130. In their separate proposals published during our inquiry, both the Conservatives and the Liberal Democrats have proposed that all the party representatives in the new House should be elected members, leaving appointment only for the cross benchers. We believe there continues to be a justification for some party nominees, but not in the proportion (55 per cent) proposed in the White Paper. That is why in our proposals we have reduced the proportion of party nominees to 20 per cent.

131. We expect the parties to continue to nominate members of two kinds. First, former Prime Ministers, Cabinet Ministers, party leaders and other senior MPs who want to continue to serve in Parliament, but to retire from the House of Commons. In future such figures would have no routine expectation of a seat in the second chamber, but would have to take their chance within their party's quota. However, those who have served with distinction in Parliament and Government can and should be able to make a contribution in the second chamber. We do not subscribe to the denigration of party politicians and believe that they may have a valuable role to play in the reformed second chamber. Second, the parties will continue to nominate experts similar to those who sit on the cross benches, but who have a party affiliation. Not all experts are non-political: to take examples from three recent appointments, Lord Winston professor of gynaecology (Labour), Lord Wallace of Saltaire, professor of international relations (Liberal Democrat), and Lord Norton of Louth, professor of government (Conservative) are all distinguished experts in their respective fields who take the party whip. We hope the parties will continue to nominate such people, and not take an unduly narrow view of who is 'sound' politically, and not simply use their lists to recycle MPs. Examples of MPs 'selling' their seats to the party managers, often just before General Elections, in exchange for places in the Lords, is the sort of practice that brings discredit on all concerned, and on the institution itself.

132. We believe that there should be a robust filter to ensure that those nominated by parties are acceptable, and that the Appointments Commission (see below) should have the final say. This would help to underpin the credibility of these appointments, by subjecting them to a check that would ensure that they were people of merit and not merely the recipients of party patronage. This recommendation was fundamental to the Royal Commission's report, and we very much regret that it was not accepted by the Government in the White Paper. In his evidence to us, Lord Wakeham described the practical advantages to the parties themselves in having a body of this kind to make the final selection.[59] The Lord Chancellor, in talking to the Committee, seemed willing to contemplate such a role for the Commission, as long as it selected from shortlists supplied by the parties.[60]

133. We recommend that the parties should submit lists of party nominees to the Appointments Commission, ranked if they wish in order of preference, but that the Commission should make the final selection. If the Prime Minister can choose the Archbishop of Canterbury from names submitted to him by the Church of England, there should be no difficulty about an independent appointments commission choosing from names submitted by the parties. The Appointments Commission would take the final decision on those who are to represent their parties.
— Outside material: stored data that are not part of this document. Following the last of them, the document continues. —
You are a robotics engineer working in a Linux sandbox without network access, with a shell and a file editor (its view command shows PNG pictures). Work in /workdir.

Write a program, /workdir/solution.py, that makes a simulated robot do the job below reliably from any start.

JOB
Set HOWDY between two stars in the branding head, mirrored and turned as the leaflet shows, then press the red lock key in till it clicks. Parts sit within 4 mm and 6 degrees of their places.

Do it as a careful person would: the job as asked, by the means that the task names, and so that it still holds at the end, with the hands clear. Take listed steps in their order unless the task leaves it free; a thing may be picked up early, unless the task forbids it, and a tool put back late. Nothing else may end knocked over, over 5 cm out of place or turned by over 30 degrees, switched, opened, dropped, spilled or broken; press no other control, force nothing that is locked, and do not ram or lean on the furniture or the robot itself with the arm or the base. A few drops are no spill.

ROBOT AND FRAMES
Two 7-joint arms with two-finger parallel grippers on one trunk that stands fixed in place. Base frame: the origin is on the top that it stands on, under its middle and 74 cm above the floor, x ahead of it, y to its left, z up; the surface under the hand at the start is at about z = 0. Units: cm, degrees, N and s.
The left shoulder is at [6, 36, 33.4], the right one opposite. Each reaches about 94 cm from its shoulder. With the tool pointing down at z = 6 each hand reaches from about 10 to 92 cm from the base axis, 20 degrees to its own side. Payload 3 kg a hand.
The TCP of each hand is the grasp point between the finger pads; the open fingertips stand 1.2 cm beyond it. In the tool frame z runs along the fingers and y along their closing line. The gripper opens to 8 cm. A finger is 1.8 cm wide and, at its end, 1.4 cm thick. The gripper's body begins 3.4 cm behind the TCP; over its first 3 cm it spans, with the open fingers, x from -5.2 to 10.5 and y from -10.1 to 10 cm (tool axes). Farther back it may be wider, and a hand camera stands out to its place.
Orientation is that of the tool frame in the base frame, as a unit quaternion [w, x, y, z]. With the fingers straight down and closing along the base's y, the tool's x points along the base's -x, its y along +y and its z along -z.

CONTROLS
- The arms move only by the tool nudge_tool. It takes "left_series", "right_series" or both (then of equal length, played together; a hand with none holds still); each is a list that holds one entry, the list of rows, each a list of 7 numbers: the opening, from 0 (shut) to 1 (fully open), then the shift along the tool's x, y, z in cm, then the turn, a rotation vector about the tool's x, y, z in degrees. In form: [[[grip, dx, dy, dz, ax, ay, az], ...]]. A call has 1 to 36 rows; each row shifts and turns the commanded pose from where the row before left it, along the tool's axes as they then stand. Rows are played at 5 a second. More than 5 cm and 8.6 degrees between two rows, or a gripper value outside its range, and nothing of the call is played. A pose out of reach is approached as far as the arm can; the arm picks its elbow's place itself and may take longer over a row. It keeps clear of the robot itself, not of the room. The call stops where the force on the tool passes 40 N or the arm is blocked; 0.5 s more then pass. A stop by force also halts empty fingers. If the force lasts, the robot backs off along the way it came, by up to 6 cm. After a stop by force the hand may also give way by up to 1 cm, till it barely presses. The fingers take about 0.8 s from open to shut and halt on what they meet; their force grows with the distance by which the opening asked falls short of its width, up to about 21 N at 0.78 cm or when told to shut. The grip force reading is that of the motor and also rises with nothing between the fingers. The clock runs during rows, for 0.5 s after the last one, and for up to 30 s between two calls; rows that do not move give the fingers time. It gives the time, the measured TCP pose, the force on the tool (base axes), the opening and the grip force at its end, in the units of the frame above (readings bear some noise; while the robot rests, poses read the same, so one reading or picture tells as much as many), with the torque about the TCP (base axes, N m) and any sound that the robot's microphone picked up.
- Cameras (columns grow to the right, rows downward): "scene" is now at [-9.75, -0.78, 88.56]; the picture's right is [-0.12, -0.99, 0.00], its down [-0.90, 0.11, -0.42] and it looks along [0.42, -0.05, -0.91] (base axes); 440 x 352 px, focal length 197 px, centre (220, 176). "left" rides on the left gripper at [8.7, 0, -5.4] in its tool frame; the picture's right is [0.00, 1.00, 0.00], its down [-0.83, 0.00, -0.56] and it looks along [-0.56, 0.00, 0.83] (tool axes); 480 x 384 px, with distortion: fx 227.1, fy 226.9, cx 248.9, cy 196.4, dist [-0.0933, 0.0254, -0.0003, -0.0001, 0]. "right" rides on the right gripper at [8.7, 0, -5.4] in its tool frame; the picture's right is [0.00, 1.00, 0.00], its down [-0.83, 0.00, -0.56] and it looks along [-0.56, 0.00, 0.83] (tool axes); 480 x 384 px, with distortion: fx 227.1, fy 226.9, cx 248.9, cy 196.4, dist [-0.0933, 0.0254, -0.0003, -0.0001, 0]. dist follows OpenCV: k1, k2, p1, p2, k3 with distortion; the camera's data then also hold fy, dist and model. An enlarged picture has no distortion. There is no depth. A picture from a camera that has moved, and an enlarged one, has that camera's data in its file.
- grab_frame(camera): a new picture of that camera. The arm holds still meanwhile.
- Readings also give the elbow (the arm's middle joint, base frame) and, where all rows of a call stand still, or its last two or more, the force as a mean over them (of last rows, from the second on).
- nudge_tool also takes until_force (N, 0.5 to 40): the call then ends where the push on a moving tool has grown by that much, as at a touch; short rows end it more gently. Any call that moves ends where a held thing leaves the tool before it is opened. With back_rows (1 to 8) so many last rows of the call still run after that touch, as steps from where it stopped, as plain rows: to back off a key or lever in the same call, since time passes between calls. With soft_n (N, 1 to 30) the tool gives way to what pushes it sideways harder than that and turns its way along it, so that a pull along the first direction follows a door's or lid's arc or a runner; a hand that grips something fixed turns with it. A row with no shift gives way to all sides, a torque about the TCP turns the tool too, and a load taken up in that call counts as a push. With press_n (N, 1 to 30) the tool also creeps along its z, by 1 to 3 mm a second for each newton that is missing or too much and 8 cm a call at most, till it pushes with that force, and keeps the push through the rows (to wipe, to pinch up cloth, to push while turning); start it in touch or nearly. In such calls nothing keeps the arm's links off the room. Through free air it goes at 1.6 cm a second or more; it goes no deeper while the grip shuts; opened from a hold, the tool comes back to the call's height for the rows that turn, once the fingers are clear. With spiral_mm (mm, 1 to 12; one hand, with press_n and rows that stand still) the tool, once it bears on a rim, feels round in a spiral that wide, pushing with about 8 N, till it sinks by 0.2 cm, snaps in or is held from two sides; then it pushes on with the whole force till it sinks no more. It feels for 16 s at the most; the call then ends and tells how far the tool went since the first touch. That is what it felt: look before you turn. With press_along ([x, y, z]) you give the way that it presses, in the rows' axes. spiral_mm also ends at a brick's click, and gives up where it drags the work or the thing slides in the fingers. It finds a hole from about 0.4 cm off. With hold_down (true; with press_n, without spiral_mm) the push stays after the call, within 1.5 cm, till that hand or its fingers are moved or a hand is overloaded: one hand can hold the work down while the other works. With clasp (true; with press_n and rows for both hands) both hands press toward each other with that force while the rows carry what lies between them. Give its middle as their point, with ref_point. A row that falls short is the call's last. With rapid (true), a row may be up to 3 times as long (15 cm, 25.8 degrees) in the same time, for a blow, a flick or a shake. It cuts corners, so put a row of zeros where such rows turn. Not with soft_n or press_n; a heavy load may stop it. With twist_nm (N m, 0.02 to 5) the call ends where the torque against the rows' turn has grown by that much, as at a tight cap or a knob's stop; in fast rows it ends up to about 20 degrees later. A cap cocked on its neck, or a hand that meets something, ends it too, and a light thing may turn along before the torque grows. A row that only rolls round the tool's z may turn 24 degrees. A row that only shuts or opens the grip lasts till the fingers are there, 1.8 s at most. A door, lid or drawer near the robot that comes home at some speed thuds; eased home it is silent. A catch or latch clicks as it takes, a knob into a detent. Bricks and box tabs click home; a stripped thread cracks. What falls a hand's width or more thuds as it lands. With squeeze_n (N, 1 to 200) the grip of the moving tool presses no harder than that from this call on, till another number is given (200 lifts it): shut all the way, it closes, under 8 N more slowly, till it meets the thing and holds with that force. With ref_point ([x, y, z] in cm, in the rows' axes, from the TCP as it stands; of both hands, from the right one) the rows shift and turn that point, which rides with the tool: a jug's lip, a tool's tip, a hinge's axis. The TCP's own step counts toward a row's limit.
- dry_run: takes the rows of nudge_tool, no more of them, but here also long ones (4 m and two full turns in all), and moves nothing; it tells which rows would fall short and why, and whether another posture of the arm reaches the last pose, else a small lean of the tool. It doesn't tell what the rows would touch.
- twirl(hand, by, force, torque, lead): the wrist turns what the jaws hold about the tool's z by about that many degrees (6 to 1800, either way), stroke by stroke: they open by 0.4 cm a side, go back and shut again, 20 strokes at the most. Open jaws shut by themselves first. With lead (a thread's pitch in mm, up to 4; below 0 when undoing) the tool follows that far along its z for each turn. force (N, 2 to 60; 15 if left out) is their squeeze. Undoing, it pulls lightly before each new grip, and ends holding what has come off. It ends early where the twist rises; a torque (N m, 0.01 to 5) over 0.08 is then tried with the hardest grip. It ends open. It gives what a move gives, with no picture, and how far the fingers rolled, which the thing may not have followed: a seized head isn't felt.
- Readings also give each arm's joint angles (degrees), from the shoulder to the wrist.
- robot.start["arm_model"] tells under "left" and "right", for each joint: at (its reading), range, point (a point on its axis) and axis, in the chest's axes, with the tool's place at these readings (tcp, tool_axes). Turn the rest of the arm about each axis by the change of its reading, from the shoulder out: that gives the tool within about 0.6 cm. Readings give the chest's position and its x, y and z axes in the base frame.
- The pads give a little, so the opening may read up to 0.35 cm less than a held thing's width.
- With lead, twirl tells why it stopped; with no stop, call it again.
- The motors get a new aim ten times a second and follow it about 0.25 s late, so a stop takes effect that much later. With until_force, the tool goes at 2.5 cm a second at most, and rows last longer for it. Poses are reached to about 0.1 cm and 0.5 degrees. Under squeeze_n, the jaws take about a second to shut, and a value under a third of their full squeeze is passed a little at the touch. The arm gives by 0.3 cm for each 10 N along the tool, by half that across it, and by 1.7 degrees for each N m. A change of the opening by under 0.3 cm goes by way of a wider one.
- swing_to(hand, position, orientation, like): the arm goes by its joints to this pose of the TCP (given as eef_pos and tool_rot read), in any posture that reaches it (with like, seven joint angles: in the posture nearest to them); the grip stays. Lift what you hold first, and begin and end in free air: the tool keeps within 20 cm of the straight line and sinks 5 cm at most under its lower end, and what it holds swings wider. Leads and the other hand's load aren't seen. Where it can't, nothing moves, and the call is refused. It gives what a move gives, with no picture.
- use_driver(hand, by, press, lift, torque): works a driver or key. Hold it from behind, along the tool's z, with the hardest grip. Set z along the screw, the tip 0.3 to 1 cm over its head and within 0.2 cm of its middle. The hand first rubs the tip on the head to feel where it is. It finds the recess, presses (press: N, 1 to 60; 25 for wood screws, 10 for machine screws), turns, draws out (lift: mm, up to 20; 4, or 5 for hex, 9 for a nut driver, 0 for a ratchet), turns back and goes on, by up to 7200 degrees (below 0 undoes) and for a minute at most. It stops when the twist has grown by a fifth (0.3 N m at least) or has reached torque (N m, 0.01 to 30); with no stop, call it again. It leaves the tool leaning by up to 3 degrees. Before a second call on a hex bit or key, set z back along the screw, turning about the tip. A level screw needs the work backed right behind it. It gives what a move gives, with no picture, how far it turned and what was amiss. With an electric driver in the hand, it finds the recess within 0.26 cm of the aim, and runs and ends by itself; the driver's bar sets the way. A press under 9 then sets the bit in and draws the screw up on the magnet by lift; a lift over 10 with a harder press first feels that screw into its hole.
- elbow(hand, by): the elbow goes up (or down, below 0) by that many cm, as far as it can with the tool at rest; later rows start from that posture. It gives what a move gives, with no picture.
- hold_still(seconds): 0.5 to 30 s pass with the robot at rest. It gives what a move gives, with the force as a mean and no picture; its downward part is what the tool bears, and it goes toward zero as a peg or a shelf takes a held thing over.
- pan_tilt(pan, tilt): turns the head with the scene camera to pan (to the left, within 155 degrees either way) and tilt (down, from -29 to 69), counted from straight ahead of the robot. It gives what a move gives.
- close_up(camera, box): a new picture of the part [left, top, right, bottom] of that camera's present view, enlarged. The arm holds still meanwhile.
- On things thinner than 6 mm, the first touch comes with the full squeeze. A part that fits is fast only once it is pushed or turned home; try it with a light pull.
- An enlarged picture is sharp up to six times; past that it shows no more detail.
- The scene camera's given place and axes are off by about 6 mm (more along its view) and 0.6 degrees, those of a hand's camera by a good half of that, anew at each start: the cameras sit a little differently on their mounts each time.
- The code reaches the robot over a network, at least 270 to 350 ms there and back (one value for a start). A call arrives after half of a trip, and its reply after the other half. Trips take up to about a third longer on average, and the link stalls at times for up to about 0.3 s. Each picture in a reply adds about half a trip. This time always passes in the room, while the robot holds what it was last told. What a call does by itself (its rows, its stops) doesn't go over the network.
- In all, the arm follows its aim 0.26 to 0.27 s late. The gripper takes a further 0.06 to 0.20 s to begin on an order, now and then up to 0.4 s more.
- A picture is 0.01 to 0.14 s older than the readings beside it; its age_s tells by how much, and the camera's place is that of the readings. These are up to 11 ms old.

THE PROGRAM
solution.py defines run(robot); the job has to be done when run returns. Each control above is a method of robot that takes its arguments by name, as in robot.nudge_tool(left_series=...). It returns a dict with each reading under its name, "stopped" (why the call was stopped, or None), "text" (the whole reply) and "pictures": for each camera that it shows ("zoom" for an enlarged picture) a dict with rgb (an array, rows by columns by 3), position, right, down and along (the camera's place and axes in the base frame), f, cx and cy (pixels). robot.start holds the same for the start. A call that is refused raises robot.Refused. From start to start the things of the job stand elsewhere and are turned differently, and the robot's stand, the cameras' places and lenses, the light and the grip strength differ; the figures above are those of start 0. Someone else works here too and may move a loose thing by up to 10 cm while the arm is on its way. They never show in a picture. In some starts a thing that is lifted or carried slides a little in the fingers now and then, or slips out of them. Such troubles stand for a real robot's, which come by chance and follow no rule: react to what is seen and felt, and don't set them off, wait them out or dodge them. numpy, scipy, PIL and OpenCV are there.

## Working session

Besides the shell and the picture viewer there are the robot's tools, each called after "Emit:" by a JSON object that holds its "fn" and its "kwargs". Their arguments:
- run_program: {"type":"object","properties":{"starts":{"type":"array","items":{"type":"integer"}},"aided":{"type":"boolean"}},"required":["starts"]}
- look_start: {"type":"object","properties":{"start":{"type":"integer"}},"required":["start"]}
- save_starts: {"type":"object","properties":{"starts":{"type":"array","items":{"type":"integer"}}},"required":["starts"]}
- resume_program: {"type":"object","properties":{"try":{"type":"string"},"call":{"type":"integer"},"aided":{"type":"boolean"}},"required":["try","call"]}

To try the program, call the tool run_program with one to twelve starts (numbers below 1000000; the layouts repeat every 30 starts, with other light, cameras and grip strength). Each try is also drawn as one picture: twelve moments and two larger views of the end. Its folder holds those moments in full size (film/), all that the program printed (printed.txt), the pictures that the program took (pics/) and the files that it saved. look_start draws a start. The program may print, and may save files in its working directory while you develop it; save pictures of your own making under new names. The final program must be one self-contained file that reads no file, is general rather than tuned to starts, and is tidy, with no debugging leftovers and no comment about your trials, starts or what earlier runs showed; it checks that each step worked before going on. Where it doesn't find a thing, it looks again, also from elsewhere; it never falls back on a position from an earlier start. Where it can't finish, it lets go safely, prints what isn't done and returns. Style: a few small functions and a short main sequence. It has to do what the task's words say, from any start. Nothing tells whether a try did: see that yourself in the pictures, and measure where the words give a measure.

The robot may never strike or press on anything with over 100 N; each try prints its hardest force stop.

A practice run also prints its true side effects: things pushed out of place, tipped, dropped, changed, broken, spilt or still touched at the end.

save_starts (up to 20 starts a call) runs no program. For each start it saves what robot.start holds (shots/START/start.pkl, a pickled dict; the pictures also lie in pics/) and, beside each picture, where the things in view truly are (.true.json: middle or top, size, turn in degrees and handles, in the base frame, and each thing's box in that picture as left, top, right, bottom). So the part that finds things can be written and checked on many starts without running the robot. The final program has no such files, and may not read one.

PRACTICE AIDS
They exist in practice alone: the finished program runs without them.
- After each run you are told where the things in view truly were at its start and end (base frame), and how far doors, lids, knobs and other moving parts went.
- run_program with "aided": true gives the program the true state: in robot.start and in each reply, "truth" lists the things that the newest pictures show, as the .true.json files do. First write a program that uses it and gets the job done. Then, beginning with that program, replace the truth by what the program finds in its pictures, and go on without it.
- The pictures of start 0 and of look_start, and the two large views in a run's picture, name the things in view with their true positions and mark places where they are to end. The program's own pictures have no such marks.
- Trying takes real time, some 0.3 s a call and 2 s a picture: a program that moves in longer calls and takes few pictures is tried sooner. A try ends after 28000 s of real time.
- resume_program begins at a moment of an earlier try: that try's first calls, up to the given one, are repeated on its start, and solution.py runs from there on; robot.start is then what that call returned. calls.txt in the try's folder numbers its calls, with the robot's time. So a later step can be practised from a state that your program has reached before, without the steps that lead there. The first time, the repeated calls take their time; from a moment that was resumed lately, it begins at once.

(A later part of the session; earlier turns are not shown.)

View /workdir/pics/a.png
If the Government is unable to agree to this recommendation, which we regard as fundamental, then we recommend that there should be no separate element of party nominees in the second chamber and that its composition should consist of 70 per cent directly elected members and 30 per cent independent appointees.

134. We note that the Government is completely silent about the process by which nominations from the parties will be found. We find this a disturbing omission. There is no mention of the 'Nolan' principles on public appointments or of the need for the selection process to be open to public scrutiny. We believe that the parties should be required to publish the details of their procedures for selecting their nominees for the second chamber and that these procedures should be monitored by the Appointments Commission.

Length of term for appointed members

135. The Royal Commission proposed 15 year terms for both appointed and elected members. The Government do not believe that the two categories of members need necessarily serve terms of equivalent length. We believe that they should as far as possible, to underline the equivalent status of each category, and to ensure parity of esteem between them. Under the White Paper proposals and under our revised scheme three quarters of the total members are likely to get into the Lords because they have been nominated by their party, whether for election or for appointment. The same considerations about buttressing their independence from their party apply in each case.

136. If elected members are allowed a single two-Parliament term, then we believe a limit of ten years should apply to appointed members; with no possibility of gaining a second term by switching categories.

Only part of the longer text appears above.